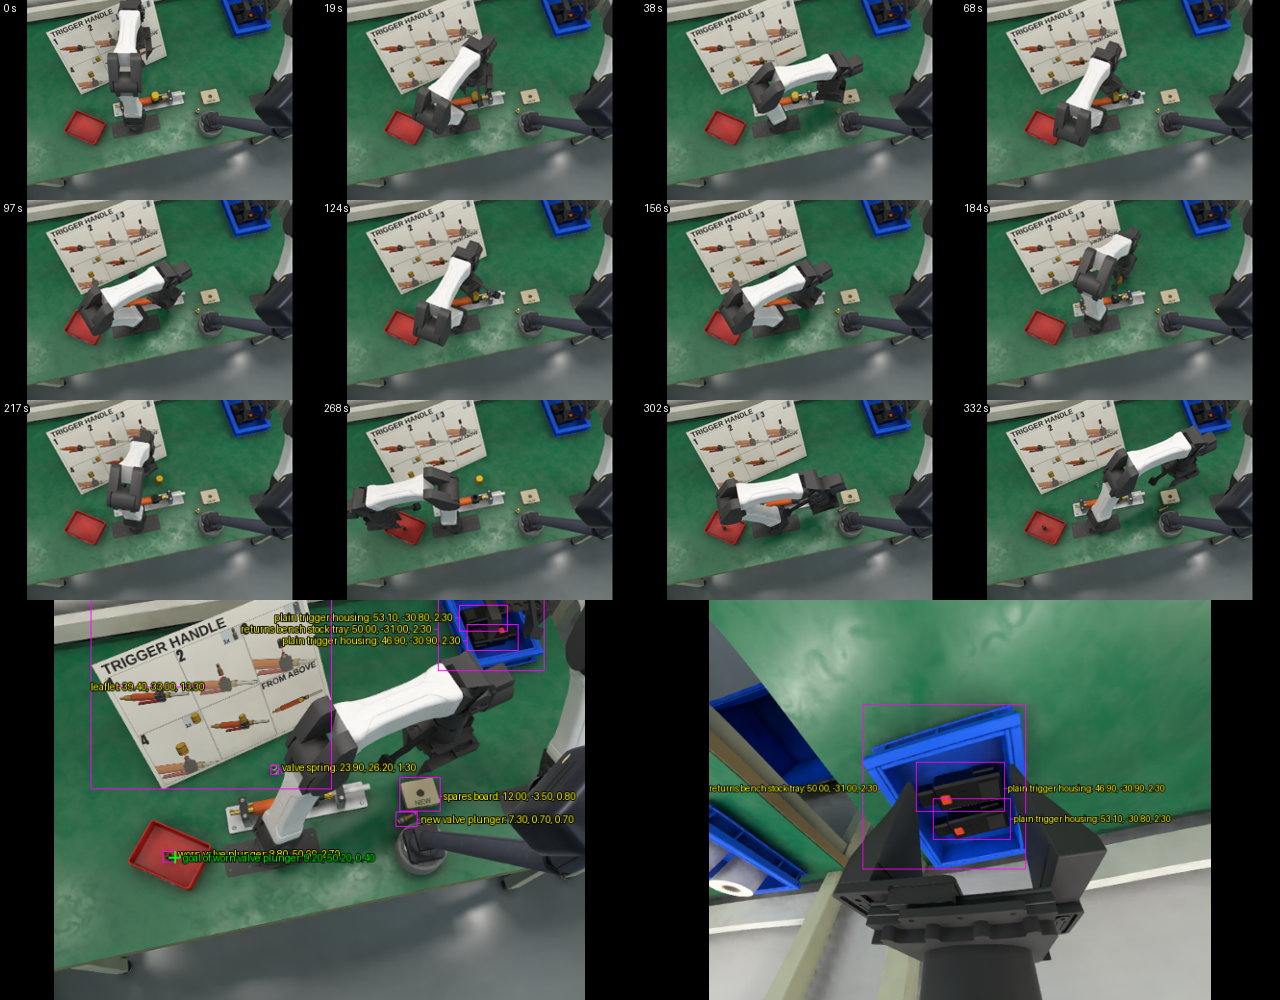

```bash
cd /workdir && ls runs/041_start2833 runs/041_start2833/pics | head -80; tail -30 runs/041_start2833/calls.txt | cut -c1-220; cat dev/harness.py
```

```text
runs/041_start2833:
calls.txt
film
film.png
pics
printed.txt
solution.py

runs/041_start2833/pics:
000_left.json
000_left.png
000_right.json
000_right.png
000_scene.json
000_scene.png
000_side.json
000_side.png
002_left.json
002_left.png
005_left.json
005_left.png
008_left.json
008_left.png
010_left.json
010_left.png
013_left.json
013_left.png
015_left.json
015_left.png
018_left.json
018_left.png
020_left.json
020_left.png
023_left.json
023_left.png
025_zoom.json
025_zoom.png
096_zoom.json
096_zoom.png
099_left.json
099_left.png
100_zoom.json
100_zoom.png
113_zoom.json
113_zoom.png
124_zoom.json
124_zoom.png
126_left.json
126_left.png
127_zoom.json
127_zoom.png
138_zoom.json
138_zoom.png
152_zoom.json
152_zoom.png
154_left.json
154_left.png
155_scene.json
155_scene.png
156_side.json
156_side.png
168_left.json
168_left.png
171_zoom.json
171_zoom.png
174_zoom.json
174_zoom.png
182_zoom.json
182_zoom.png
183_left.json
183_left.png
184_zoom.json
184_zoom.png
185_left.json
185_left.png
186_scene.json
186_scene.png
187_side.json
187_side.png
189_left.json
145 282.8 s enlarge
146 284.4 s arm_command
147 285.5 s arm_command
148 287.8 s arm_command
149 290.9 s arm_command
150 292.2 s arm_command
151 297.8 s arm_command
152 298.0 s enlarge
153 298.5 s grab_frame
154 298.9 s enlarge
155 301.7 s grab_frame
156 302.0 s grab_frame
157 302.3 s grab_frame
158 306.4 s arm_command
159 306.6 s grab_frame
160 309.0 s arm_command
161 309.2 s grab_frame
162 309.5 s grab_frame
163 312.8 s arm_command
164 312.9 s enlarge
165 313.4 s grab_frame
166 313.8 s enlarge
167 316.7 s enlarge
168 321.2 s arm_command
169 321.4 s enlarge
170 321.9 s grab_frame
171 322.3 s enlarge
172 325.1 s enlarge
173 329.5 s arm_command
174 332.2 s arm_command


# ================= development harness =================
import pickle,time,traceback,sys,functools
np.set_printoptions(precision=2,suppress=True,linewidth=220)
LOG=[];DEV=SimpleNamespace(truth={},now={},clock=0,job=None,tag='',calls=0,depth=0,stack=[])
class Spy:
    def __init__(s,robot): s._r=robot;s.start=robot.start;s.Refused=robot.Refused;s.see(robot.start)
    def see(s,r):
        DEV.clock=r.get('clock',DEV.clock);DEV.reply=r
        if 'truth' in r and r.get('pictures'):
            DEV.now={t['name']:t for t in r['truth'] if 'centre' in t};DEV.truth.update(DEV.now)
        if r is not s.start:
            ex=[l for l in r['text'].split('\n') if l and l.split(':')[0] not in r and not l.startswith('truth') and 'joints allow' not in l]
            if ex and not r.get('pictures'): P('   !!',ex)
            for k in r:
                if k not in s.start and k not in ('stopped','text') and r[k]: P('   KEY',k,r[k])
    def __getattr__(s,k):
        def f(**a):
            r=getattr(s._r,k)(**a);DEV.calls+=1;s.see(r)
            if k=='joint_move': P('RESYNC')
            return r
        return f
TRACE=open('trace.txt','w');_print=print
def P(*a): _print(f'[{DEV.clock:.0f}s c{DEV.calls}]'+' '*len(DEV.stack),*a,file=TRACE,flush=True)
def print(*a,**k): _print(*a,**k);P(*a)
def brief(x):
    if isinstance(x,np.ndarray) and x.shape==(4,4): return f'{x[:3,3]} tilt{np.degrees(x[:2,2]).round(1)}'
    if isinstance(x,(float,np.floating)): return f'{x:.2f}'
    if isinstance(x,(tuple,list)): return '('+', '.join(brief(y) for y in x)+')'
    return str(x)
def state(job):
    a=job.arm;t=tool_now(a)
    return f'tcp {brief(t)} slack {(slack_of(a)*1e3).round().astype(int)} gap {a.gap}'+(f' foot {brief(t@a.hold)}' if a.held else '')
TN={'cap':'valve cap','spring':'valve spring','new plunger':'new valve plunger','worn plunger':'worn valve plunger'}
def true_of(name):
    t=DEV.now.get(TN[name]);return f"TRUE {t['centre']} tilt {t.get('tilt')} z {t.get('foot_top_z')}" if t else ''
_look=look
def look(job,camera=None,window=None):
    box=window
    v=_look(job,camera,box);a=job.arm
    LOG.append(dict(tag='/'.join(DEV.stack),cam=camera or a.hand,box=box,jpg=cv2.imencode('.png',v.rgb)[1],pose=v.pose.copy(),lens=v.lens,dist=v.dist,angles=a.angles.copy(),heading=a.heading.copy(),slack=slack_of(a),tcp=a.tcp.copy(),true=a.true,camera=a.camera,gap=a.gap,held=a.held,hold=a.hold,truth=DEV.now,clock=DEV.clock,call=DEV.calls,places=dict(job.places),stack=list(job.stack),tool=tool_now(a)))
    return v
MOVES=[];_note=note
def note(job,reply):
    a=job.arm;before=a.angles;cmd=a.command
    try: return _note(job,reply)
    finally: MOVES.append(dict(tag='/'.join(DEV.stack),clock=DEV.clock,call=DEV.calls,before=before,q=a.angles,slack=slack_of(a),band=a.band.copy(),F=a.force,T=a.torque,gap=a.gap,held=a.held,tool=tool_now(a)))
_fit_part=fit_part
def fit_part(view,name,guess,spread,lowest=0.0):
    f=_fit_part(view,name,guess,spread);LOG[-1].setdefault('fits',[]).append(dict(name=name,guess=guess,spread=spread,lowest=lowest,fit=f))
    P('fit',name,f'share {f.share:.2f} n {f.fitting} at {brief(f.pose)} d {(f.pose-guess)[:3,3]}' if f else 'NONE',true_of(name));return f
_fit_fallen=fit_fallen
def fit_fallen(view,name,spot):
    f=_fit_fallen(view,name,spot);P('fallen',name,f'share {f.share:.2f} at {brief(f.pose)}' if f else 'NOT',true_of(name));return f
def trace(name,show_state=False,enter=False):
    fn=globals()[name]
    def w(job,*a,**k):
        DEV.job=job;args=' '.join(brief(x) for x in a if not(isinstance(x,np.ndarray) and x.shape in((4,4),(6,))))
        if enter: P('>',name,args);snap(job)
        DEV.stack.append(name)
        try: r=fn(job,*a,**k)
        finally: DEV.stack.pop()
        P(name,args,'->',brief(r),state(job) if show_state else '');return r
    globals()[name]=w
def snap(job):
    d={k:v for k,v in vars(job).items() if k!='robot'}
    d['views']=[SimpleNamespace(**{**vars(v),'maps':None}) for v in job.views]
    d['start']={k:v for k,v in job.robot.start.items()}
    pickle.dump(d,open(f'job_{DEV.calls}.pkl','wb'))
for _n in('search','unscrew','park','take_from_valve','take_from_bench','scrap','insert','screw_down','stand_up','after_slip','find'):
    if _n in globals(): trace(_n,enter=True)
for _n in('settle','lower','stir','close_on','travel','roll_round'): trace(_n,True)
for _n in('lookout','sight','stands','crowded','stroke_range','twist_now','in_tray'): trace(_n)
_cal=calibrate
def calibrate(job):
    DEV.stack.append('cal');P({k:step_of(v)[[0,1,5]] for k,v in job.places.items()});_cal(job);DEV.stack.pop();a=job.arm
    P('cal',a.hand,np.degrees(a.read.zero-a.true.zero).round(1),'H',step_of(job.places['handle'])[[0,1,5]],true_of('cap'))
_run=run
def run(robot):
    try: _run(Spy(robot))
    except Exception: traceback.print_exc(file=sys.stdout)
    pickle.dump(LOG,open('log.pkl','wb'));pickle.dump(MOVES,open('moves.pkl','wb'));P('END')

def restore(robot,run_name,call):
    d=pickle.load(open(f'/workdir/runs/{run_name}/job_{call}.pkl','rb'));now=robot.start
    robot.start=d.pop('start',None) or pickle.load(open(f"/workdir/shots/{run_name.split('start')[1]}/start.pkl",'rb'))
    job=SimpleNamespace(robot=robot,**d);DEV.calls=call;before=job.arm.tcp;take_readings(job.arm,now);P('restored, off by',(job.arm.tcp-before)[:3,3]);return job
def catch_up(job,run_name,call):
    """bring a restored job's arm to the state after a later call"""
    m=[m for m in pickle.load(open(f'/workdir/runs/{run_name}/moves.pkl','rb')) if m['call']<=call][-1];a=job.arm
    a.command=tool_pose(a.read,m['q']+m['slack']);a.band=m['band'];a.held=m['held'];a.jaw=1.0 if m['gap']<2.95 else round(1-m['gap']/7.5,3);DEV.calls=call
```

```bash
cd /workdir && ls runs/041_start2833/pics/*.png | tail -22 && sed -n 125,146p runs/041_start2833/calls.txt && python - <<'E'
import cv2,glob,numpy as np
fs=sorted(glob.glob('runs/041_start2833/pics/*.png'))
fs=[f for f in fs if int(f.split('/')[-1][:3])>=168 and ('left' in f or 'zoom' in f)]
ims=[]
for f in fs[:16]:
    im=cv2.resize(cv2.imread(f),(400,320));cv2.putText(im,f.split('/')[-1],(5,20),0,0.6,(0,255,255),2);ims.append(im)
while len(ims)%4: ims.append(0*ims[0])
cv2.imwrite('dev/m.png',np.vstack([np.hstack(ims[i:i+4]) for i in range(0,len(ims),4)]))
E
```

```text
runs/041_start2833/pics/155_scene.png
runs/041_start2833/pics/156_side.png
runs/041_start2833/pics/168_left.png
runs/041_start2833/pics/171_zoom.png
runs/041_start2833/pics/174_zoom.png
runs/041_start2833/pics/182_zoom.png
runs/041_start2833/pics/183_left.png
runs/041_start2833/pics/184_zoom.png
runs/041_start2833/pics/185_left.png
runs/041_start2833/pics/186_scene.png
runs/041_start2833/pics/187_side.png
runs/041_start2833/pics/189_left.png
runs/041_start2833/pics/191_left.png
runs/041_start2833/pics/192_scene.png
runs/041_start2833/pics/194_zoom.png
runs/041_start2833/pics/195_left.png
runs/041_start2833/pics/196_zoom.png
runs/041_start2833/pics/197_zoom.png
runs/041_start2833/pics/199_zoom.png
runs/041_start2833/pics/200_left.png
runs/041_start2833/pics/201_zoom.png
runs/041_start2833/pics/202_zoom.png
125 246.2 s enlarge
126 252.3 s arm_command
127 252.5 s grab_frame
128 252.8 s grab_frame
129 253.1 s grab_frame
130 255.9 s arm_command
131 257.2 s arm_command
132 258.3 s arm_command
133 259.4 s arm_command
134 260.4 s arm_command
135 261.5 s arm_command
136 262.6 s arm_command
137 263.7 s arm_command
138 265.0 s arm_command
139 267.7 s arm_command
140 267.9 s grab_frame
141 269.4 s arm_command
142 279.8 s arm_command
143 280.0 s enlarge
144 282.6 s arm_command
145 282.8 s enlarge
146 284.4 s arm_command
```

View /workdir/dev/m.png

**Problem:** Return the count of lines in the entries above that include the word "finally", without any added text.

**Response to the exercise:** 2